Giovedì, 18 Ottobre 2018

Vatican forges ties with South Sudan


Vatican City, February 22 - The Holy See has
established diplomatic relations with South Sudan, one of about
40 states to do so, the Vatican said in a statement Friday.
South Sudan became an independent state on 9 July 2011,
following a referendum that passed with 98.83% of the vote and
six years after a civil war that ended in 2005.
It is a United Nations member state and a member of the
African Union.
Officially the Republic of South Sudan, and previously known
as Southern Sudan, it is a landlocked country in east-central
Its current capital is Juba, also its largest city.

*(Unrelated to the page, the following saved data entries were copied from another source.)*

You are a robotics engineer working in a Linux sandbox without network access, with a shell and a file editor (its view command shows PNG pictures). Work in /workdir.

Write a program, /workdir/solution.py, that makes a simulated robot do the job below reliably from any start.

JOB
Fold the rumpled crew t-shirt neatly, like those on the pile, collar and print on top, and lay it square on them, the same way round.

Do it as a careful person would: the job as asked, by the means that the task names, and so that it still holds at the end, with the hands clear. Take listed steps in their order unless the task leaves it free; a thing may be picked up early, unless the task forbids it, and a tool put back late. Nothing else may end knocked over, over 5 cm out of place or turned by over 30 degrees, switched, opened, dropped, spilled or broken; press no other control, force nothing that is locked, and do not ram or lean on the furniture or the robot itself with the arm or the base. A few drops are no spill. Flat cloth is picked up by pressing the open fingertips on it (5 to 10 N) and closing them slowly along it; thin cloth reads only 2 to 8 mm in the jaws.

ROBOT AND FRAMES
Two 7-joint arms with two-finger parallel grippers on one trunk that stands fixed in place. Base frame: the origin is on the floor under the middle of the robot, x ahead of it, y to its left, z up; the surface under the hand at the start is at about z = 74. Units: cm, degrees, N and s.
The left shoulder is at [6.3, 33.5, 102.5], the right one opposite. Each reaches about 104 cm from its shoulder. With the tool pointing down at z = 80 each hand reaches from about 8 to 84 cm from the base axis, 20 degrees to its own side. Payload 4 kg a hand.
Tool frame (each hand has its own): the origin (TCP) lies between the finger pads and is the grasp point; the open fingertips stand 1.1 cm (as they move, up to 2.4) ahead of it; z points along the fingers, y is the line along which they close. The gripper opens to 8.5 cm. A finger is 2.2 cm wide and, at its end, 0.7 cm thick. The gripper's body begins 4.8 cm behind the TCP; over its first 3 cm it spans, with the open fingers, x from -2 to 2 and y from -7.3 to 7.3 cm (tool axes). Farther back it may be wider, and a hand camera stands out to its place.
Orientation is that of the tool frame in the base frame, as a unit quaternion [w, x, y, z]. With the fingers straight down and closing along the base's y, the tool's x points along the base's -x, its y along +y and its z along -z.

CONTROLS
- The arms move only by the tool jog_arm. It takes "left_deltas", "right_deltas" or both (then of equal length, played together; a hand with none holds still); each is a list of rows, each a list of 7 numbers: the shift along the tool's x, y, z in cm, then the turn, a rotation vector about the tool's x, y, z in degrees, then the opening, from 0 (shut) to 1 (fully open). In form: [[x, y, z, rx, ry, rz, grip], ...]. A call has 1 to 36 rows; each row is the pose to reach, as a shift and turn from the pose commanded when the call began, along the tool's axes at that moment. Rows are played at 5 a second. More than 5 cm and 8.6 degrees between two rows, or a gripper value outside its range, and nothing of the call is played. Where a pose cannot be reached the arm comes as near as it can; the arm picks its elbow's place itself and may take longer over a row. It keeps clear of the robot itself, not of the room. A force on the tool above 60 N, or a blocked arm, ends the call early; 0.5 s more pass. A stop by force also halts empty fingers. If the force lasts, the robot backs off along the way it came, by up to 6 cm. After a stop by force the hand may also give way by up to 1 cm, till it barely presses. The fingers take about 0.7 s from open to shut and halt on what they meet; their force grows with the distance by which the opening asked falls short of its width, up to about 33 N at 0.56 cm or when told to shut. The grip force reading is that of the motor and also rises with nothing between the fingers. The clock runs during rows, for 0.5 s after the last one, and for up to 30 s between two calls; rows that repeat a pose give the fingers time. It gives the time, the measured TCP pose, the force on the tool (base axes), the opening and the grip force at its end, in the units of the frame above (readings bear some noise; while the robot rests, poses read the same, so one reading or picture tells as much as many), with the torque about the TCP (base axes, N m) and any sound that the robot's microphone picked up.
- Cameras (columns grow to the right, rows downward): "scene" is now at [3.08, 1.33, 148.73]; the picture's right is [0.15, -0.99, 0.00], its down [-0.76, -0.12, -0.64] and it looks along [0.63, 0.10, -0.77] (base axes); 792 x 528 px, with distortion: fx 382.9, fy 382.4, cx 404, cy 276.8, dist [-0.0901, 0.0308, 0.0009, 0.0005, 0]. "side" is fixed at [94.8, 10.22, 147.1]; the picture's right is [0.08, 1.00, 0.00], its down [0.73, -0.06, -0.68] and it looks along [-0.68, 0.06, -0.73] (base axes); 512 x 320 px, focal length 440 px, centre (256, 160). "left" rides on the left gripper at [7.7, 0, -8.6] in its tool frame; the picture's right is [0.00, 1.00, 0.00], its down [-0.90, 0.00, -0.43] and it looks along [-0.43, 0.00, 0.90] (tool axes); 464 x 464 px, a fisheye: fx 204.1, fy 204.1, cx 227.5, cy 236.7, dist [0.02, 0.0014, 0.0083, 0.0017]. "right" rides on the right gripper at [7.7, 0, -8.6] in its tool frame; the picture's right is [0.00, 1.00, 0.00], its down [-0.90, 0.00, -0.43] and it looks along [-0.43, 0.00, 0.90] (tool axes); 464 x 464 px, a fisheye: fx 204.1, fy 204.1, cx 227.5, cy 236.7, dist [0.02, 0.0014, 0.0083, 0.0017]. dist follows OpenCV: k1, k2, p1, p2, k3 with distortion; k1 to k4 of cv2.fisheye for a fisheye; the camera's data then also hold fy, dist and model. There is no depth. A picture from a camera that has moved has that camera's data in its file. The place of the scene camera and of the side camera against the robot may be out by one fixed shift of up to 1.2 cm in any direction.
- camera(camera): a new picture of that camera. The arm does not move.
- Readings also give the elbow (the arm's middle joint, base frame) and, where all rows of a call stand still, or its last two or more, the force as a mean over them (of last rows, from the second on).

The capital is planned to move to the more centrally located
Ramciel in the future.
The modern states of South Sudan and Sudan were part of
Egypt under the Muhammad Ali Dynasty, later being governed as an
Anglo-Egyptian condominium until Sudanese independence was
achieved in 1956.
Following the First Sudanese Civil War, the Southern Sudan
Autonomous Region was formed in 1972 and lasted until 1983.
A second Sudanese civil war soon developed and ended with
the Comprehensive Peace Agreement of 2005.
Later that year, southern autonomy was restored when an
Autonomous Government of Southern Sudan was formed.
Some 115 countries have recognised South Sudan.